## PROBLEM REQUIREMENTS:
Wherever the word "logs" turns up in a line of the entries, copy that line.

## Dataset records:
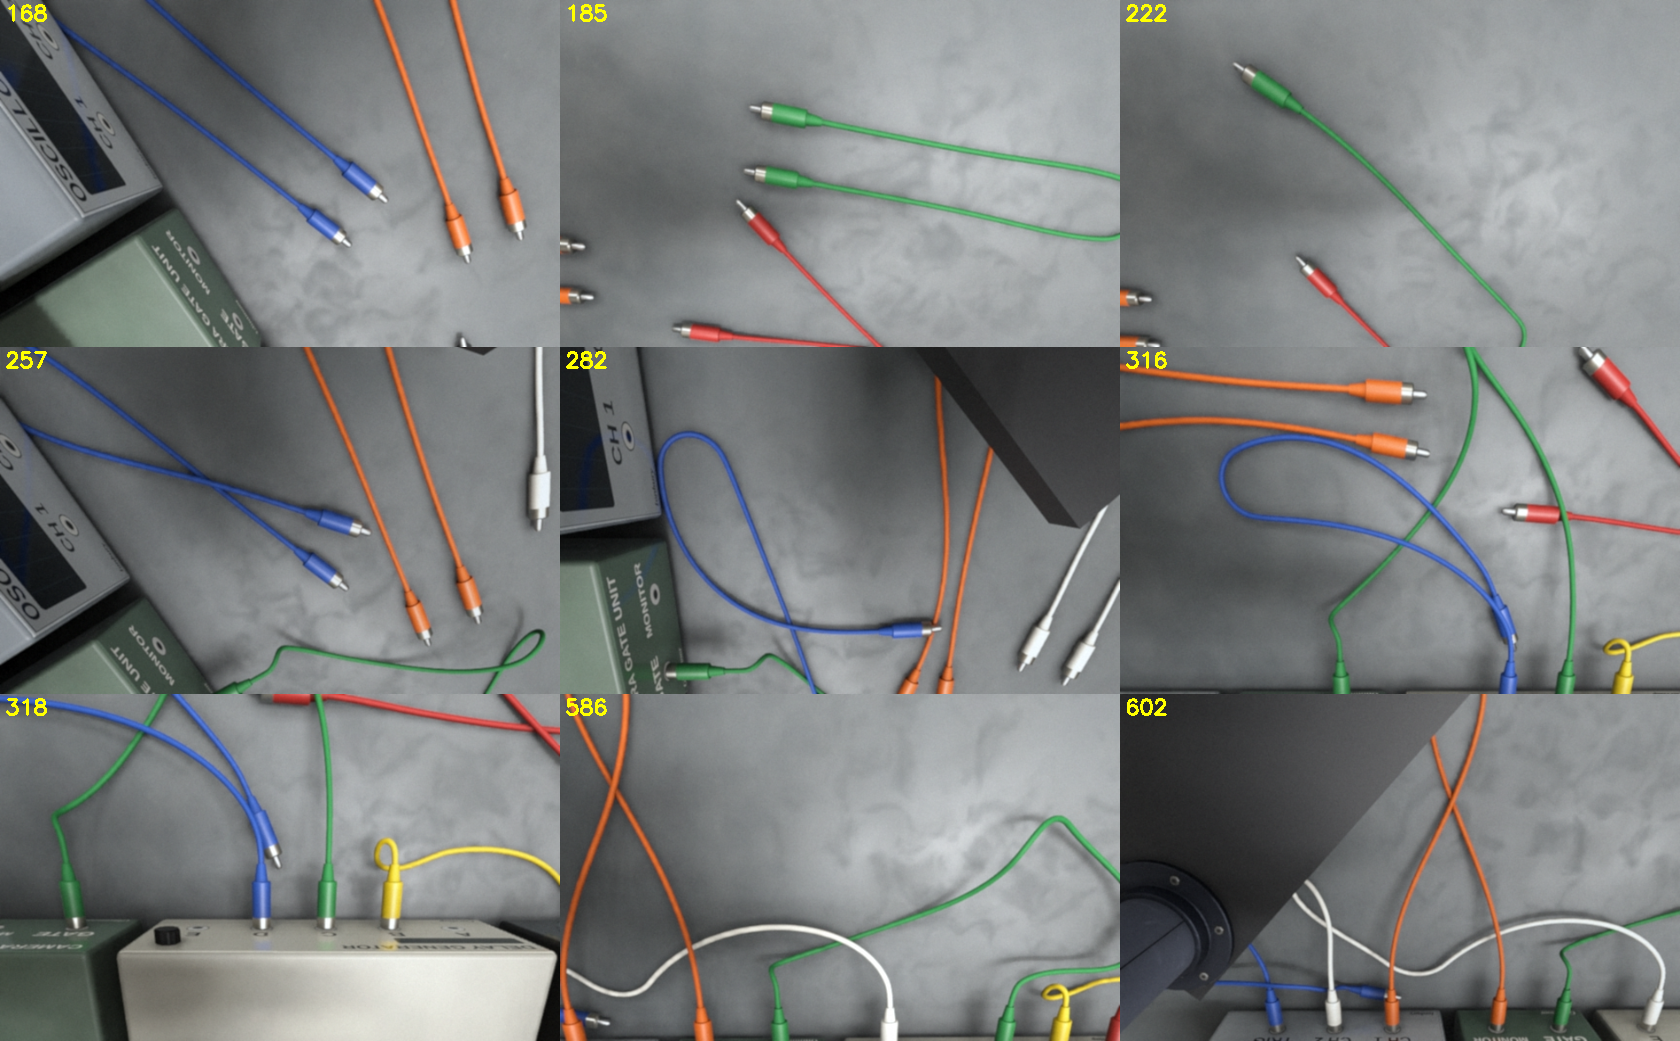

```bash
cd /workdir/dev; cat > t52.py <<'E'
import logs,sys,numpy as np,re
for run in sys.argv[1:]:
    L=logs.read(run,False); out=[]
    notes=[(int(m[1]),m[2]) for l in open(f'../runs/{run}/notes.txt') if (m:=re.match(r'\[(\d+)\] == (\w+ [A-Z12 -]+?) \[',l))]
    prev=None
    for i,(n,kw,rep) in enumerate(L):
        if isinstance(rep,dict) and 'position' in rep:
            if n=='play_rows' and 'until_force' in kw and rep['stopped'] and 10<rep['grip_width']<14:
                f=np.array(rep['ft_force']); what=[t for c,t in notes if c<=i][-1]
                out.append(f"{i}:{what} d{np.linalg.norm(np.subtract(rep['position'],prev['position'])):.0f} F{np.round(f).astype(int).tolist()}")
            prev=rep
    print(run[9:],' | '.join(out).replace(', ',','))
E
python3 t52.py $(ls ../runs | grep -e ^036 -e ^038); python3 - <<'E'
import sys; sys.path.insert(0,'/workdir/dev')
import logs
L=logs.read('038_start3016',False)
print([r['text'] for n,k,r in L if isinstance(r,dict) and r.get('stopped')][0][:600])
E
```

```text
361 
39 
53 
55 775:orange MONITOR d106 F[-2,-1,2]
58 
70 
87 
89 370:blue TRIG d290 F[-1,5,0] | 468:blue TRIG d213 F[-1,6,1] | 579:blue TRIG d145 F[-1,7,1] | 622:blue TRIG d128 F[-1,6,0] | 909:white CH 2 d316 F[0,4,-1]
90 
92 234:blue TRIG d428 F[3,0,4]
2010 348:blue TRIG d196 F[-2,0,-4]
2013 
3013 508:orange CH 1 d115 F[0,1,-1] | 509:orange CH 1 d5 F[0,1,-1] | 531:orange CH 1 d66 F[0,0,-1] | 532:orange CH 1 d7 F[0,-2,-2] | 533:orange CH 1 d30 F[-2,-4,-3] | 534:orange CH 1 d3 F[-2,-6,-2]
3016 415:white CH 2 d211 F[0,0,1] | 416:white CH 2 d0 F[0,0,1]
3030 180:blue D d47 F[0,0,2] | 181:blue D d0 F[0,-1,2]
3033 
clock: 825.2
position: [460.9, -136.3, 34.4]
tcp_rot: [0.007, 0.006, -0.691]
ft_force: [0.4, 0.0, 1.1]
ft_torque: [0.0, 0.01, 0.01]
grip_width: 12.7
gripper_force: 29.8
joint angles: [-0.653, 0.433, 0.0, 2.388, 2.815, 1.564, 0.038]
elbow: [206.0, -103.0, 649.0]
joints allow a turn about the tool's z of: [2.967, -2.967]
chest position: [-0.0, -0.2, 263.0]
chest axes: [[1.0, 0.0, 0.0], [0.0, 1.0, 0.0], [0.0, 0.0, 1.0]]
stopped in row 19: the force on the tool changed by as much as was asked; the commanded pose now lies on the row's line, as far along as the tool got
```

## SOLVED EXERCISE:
import logs,sys,numpy as np,re
    L=logs.read(run,False); out=[]
import logs
L=logs.read('038_start3016',False)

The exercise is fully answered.